NUSANTARA1.ID – Anggota Komisi I DPRD, Herry Beni Theddy, mengaku miris melihat perilaku dosen hukum IAIN Sultan Amai Gorontalo, Anto Hanafi sebagai perantara keluarga Nurhayati Husain atau Yeyen korban kasus dugaan penipuan berkedok rekrutmen PPPK.

Menurut Herry Beni Theddy, Anto Hanafi sebagai perantara keluarga korban tidak bertindak menyelesaikan masalah. Namun sebaliknya malah menambah masalah baru soal pengembalian uang milik keluarga korban.
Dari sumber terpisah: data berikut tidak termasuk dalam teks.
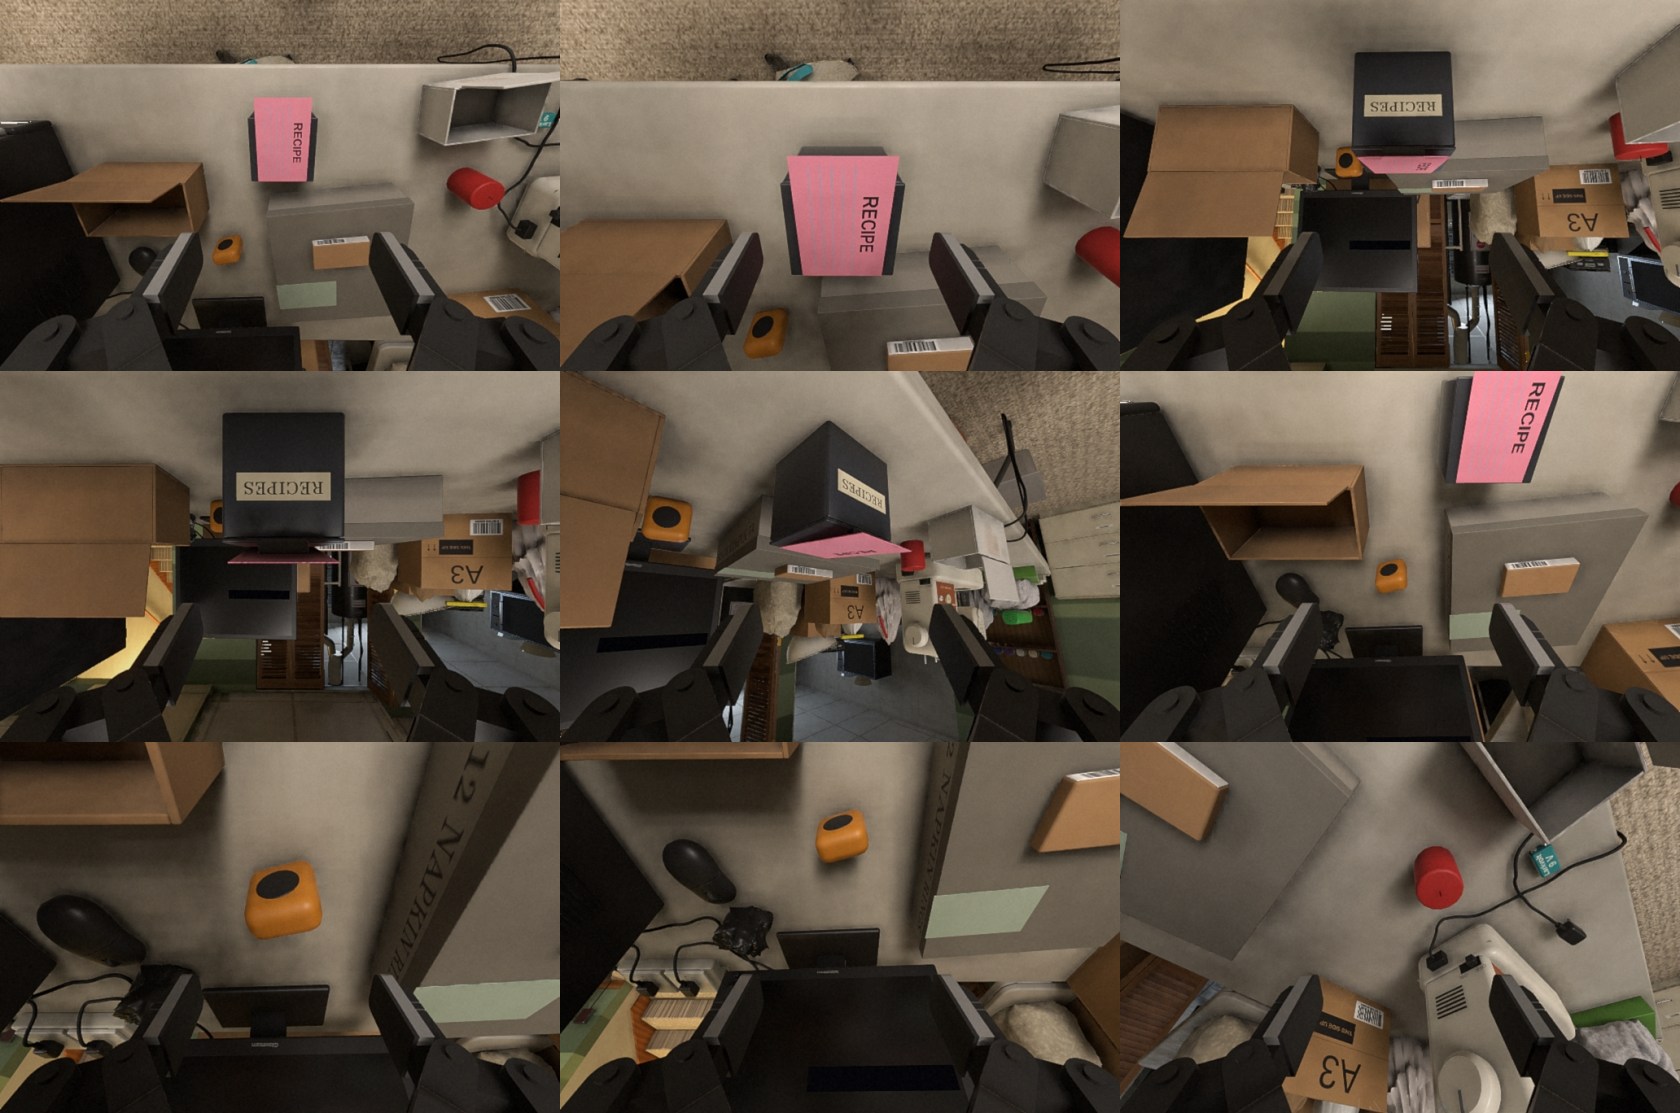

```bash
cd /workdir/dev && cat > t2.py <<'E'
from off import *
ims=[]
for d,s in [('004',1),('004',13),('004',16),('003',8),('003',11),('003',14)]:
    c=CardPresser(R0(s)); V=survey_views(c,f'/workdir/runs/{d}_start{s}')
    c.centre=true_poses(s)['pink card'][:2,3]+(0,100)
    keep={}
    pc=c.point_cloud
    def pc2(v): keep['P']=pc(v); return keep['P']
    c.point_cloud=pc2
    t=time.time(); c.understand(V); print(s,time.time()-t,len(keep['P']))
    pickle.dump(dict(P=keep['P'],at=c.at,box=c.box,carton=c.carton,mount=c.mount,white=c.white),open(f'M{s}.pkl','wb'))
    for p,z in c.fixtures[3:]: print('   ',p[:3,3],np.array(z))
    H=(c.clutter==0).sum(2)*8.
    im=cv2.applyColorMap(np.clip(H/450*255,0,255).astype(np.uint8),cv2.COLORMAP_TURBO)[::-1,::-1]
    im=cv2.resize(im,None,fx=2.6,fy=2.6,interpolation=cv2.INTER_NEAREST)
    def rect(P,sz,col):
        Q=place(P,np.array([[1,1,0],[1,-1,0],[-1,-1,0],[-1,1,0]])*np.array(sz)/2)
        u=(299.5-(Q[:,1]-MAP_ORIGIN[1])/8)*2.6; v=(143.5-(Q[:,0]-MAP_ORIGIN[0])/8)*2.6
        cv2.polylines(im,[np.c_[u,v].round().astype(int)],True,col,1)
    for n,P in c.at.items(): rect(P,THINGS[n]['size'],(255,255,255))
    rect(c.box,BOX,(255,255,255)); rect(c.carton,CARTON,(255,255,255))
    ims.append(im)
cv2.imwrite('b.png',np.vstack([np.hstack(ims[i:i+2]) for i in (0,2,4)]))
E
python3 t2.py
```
“Saya tidak ingin menyebutkan instansi tempat dimana bapak bekerja sebagai dosen, tapi ini sangat miris untuk saya katakan. Anda bukan menyelesaikan masalah yang sudah kami selesaikan. Padahal anda sudah dipercayakan oleh keluarga korban, tapi bapak malah menambah masalah baru,” kata Herry Beni Theddy.

Bacaan Lainnya

Herry Beni Theddy mengaku, masih tidak percaya dengan pengakuan Anto Hanafi terkait dugaan uang Rp 68 juta di BCA yang raib karena diretas orang.

“Mendengar informasi soal pengakuan anda bahwa uang itu tiba-tiba hilang, mengiang-ngiang telinga saya. Kapan uang Rp 19 juta dan Rp 68 juta akan bapak kembalikan,” ujar Herry Beni Theddy.

Anto Hanafi mengembalikan uang pinjaman Rp 19 juta per tanggal 24 Februari 2025 atau sehari sebelum Komisi I DPRD menggelar pertemuan lanjutan membahas persoalan antara Anto Hanafi dan keluarga Yeyen. Pengembalian uang tersebut dilakukan melalui transfer. Sedangkan pada 25 Februari 2025, Anto Hanafi kembali menyerahkan uang Rp 10 juta.

Herry Beni Theddy meminta agar Anto Hanafi segera menyerahkan sisa uang Rp 58 juta. Sebab jika tidak, masalah bisa berakhir ke ranah hukum. Hal itu disampaikan Herry Beni Theddy lantaran melihat pernyataan Anto Hanafi yang berbelit-belit saat di rapat tersebut.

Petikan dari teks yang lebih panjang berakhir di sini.